① | 風呂の場合は38℃のお湯に体は入っているが頭は出ている。気温の場合は頭も含めて身体全体が38℃の中に入っている。 |
② | 風呂には服を脱いで入るけれども、気温の場合は着ている。 |
③ | 水の熱伝導率は、空気と比べて25倍くらい大きい。 |
④ | 風呂は入っている時間が3分から10分くらい(風呂班6人の場合)ですが、気温は、何時間もその温度に入っている。 |
刈谷市の中央図書館へ行っても、関連する本はありませんでした。次に、学校のコンピューター室でインターネットで調べた結果、36℃のときの同じような疑問についてのページが見つかりました。
また、わたしたちのテーマについて、養護教諭の先生が30℃の場合について書いてある本を見せてくださいました。水の比熱と熱伝導度は空気よりも大きいことが、その原因だと書かれていました。

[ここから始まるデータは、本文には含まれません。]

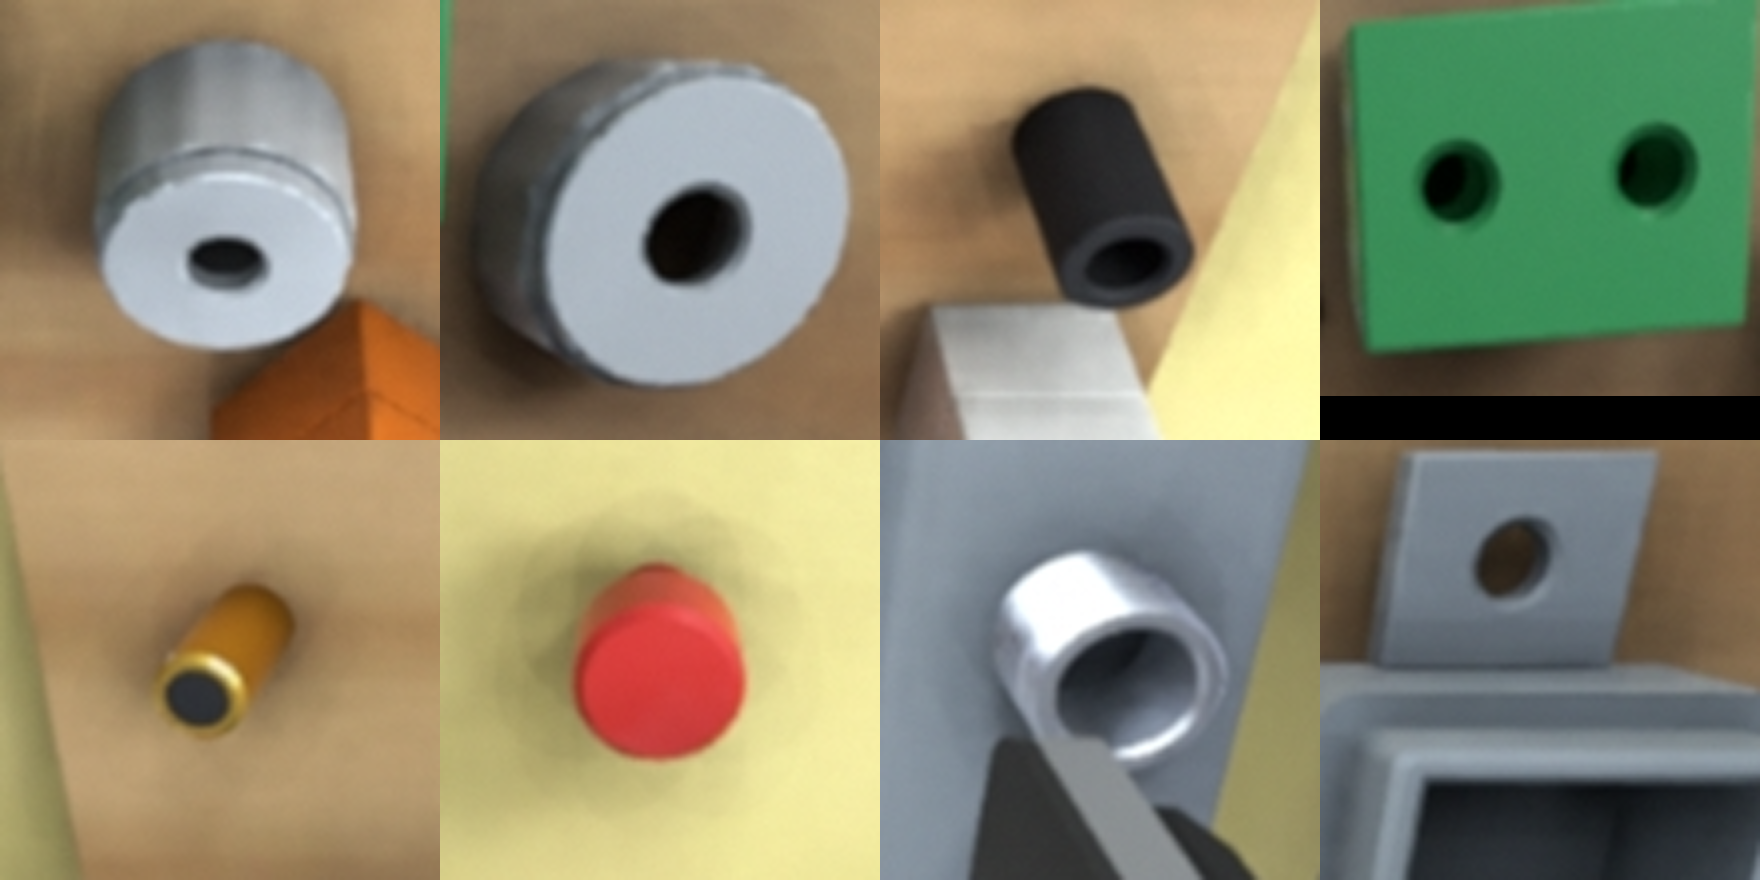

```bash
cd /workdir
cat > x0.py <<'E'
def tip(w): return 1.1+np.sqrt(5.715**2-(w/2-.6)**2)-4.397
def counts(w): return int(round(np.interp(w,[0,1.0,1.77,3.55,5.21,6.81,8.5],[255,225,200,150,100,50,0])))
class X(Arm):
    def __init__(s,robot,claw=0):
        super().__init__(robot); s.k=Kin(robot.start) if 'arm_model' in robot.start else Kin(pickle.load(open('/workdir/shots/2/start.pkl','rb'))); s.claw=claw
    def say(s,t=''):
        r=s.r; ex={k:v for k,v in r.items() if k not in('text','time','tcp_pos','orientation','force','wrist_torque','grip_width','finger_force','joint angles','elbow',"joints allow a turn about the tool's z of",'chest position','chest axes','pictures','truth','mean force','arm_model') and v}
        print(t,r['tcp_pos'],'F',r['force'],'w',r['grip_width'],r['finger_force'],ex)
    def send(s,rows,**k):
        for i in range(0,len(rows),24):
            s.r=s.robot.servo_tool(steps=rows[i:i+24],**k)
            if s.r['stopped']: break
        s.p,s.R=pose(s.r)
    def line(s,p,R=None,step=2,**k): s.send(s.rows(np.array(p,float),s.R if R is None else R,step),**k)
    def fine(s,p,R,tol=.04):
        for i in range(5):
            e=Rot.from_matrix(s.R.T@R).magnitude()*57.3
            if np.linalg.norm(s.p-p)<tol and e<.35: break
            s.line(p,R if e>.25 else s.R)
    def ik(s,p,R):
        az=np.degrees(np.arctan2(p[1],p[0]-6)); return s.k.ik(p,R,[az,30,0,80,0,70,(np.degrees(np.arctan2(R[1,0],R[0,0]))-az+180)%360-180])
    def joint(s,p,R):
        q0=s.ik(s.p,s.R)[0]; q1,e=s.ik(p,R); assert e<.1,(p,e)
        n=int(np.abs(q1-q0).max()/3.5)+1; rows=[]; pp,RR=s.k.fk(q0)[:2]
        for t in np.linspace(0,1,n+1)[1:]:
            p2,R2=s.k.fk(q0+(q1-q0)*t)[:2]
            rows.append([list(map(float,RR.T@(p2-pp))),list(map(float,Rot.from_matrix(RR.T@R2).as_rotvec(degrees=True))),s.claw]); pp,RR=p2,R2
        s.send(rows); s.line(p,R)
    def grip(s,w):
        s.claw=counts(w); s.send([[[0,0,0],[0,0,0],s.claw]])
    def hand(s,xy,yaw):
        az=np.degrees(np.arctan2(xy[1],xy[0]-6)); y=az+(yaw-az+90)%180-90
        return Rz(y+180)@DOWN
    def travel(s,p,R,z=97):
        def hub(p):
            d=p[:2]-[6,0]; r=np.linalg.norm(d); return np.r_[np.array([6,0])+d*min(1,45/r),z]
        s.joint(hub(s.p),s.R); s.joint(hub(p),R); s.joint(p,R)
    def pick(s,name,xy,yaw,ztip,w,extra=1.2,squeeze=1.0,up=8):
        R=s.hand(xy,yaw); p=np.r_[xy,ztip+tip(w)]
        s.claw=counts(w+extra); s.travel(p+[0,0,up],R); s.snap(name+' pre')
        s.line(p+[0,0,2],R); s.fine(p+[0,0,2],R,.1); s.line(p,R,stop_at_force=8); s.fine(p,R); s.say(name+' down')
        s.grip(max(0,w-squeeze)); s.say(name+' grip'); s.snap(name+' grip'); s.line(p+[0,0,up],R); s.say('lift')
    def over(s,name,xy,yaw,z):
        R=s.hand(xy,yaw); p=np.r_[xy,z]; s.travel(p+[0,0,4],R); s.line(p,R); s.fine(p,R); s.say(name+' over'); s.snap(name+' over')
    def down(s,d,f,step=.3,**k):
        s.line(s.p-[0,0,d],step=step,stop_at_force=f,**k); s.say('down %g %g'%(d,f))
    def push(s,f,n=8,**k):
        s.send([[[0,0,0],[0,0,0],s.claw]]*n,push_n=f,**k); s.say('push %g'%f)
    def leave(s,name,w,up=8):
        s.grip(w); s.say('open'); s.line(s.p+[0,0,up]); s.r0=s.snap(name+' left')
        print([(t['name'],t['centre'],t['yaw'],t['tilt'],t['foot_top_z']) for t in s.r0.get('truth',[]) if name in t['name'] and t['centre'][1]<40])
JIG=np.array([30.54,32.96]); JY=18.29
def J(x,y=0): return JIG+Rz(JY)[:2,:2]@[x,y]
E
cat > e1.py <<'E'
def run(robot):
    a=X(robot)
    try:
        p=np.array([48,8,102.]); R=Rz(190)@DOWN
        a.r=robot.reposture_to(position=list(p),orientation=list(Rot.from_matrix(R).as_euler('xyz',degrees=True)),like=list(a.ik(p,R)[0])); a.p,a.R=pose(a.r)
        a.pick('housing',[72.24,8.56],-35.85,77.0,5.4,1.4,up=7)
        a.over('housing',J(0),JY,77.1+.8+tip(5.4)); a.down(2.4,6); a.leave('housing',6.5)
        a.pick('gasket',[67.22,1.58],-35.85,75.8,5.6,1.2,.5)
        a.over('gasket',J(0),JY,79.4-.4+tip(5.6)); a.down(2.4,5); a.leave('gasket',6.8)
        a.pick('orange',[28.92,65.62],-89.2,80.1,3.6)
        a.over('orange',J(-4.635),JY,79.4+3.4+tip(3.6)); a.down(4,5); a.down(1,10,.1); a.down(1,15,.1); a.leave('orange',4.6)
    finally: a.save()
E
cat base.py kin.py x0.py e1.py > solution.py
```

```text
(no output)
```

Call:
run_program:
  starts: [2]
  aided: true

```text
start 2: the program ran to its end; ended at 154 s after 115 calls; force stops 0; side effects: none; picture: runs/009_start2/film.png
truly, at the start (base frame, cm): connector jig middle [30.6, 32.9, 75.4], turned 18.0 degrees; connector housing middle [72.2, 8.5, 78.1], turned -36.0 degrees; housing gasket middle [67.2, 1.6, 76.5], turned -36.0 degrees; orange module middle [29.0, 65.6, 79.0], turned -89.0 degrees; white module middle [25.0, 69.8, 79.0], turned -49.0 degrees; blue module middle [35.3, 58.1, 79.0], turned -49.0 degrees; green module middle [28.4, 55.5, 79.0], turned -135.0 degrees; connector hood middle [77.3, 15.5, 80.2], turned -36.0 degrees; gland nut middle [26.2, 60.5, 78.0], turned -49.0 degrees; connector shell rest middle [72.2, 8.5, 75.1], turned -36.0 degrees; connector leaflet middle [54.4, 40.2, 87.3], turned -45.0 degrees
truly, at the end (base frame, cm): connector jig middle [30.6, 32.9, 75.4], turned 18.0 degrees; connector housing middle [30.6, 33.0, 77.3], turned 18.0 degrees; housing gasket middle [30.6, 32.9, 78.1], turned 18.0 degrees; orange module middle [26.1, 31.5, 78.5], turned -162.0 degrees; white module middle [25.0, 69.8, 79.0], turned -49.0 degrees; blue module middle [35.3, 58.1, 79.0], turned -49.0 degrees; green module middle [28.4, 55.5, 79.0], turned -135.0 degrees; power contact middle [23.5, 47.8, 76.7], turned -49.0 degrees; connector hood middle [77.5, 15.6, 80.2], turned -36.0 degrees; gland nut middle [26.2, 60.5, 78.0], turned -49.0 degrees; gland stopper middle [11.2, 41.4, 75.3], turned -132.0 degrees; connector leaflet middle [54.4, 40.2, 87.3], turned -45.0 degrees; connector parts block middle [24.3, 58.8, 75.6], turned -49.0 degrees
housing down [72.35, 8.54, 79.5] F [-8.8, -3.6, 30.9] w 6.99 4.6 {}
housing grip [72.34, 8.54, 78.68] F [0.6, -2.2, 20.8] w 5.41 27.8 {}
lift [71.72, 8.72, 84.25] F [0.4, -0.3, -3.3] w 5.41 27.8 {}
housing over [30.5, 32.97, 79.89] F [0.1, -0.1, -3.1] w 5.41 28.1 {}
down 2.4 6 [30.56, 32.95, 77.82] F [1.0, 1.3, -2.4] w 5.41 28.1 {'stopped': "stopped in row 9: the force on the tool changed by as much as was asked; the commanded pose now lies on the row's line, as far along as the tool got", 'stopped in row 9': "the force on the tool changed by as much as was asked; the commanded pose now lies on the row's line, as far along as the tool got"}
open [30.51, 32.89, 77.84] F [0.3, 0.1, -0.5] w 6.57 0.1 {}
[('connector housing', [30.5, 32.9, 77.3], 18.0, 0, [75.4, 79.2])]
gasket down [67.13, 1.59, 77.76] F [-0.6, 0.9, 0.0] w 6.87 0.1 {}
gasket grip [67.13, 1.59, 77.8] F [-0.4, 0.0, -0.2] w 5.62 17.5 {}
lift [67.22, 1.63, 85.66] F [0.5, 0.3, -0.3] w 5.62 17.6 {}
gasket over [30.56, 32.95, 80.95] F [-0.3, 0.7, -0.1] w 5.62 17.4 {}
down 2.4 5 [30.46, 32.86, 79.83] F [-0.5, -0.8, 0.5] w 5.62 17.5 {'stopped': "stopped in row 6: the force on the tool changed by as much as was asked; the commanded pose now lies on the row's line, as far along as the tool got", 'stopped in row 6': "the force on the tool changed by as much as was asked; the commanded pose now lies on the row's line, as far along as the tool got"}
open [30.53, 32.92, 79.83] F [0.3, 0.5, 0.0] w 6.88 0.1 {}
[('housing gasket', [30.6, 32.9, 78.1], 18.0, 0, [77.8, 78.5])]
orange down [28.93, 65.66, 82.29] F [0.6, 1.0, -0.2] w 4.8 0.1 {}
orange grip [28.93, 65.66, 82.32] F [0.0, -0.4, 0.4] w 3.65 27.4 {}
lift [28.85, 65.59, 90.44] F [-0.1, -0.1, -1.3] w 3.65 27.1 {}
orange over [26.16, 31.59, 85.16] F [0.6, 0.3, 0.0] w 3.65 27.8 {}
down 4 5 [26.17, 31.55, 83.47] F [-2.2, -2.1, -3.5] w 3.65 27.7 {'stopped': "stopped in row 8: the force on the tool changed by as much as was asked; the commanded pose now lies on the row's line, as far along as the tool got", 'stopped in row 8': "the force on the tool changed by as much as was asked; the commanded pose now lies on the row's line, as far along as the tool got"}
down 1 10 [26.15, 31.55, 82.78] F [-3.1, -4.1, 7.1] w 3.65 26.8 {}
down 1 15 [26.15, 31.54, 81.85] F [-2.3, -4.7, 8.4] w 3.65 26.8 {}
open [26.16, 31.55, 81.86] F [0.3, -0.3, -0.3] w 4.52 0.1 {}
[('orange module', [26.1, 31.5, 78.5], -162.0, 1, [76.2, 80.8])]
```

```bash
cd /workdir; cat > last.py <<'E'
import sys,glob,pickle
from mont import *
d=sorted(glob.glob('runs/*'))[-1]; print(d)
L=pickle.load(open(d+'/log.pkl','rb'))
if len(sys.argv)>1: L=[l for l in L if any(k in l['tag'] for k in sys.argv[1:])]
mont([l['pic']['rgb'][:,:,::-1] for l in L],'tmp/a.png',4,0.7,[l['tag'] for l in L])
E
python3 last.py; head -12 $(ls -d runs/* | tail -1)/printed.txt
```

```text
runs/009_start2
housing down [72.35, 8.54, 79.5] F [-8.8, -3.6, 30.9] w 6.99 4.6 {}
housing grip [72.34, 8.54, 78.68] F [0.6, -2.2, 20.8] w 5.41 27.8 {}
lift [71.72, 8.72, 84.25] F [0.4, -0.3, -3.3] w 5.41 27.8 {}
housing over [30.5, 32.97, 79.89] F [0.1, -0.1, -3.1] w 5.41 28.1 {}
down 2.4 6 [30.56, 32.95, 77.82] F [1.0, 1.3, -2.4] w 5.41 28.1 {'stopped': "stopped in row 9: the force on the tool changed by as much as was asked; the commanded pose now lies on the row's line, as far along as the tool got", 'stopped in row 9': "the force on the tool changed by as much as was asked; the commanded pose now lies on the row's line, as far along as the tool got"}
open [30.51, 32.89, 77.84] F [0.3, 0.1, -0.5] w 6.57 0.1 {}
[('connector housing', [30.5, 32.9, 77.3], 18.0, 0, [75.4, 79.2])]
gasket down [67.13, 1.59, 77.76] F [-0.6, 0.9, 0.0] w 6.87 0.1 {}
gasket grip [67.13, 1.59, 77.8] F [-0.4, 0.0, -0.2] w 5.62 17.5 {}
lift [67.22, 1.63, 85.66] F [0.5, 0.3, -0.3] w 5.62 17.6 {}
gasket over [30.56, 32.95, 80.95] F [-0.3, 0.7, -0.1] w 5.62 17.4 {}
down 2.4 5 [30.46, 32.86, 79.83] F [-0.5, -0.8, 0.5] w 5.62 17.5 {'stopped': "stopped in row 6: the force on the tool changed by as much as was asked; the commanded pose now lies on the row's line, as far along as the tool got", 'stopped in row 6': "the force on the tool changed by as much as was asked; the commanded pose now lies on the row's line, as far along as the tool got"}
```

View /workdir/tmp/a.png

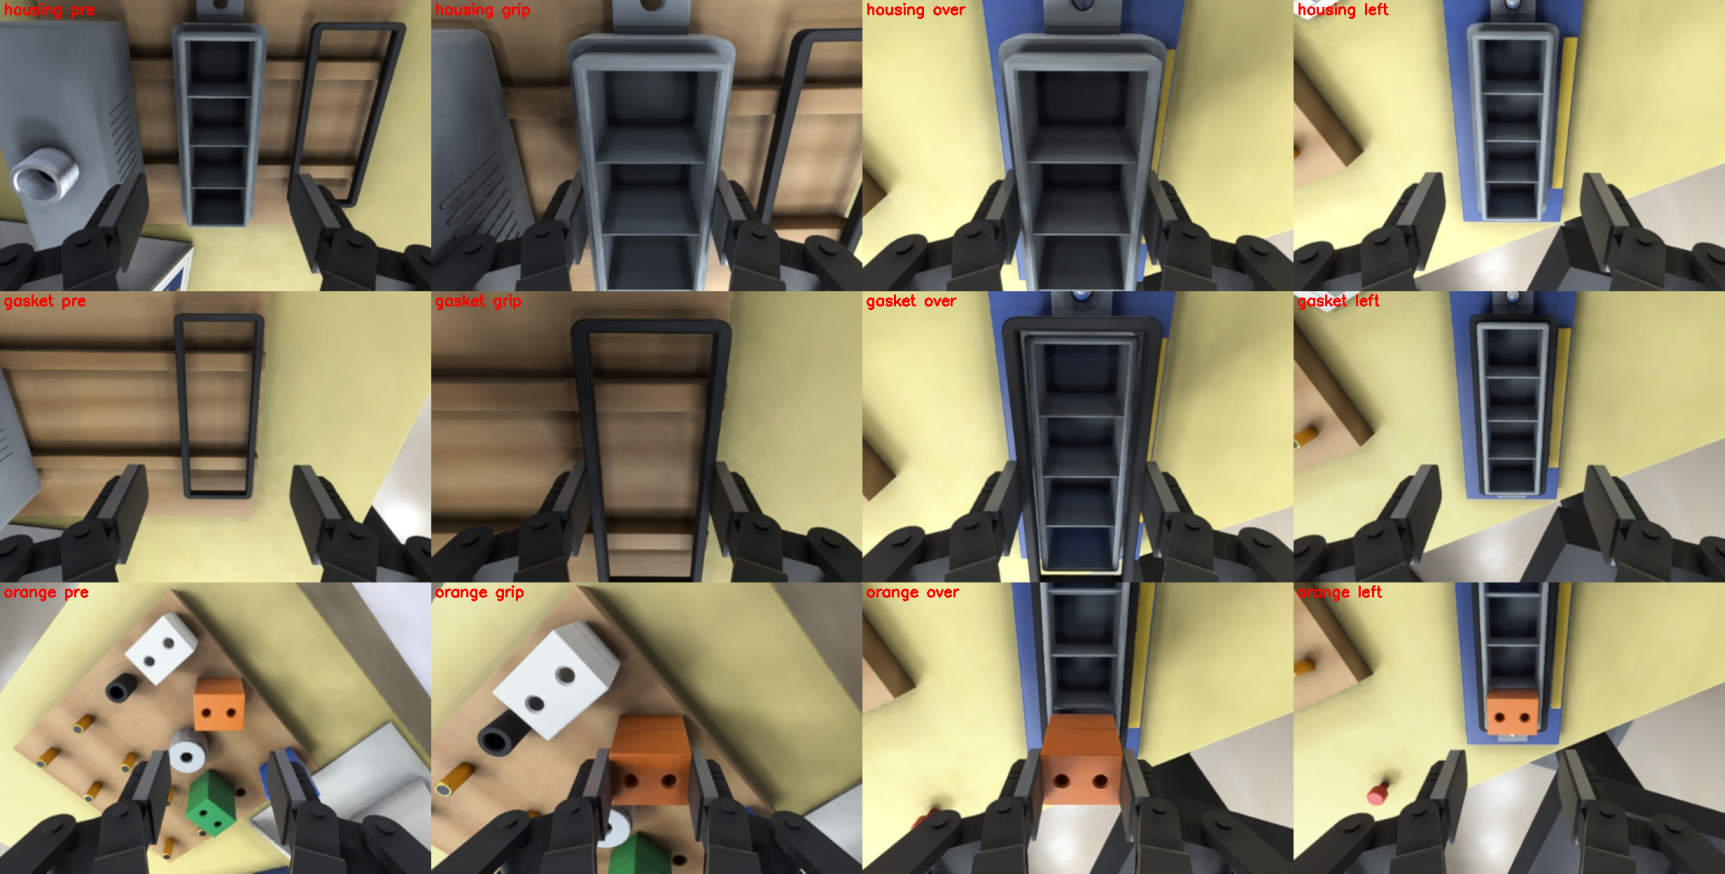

30℃と36℃については、自分の体温はそれより高いので、水の方が空気より熱伝導度が高いというこで説明ができます。すなわち、体から水へ熱がたくさん移動するからです。わたしたちも納得しました。
しかし、熱伝導度で説明すると、体温が36~37℃とすれば、38℃のお湯からは、空気の38℃より多くの熱が体に伝わってくることになり、38℃の気温より、38℃の風呂の方が熱く感じられることになります。
わたしたちの班のメンバーは、追究をこのテーマにしてから、何度も38℃の風呂に入っているのですが、みんな38℃の風呂は熱く感じないと言います。
その中で、38℃の場合について『こねっとチューター』にわたしたちのテーマとまったく同じことについて書いてあるページを見つけました。「しめた」と思うと同時に、「なんだ。もうやった人がいたのか」という落胆の気持ちも起きてきました。
そこでの答えは「風呂では、頭が38℃のお湯から出ているが、気温の場合は、全身が38℃の中に入っている」という考えでした。このことは、わたしたちも一つの理由として考えました。「熱い」を感じるのは全身の皮膚にあるのだが、「暑い」を感じるのは、首より上にあるという考えです。だから、頭まで全身38℃のお湯の中に入ってしまえば、きっと熱く感じるだろうと思っていたのです。
早速、確かめてみました。ダイビングに使うシュノーケルを使って全身を38℃のお湯の中に入れてみました。
その結果、なんと6人全員が「ぬるい」と答えたのです。この仮説は、自分たちが立てたものの中では、ずいぶん確信を持っていました。ですからこんなに簡単に崩れるとは思ってもいませんでした。
そこで、もう一度、熱さを感じるセンサーは首から上にあるという仮説について、別の実験をやってみました。首から上に暑さを感じるセンサーがあるとすれば、首から上を38℃にしてやれば暑く感じるという方法です。写真Bのように、段ボール箱に穴を開けて頭を入れ、段ボール箱の中にヘアドライヤーで熱風を送り、頭だけを38℃にしました。
その結果は、頭が熱いことは感じるけれど全身的に暑いとは感じませんでした。
自分たちの仮説か崩れたのと同時に、『こねっとチューター』の人の考えも間違いであることが分りました。きっとこの人は、自分では風呂にもぐってみないで、頭で考えたのだと思いました。『こねっとチューター』に答えるような人は、きっと科学に詳しい人です。そんな人が間違えるようなテーマにわたしたちは挑んでいるんだと少しファイトが湧いてきました。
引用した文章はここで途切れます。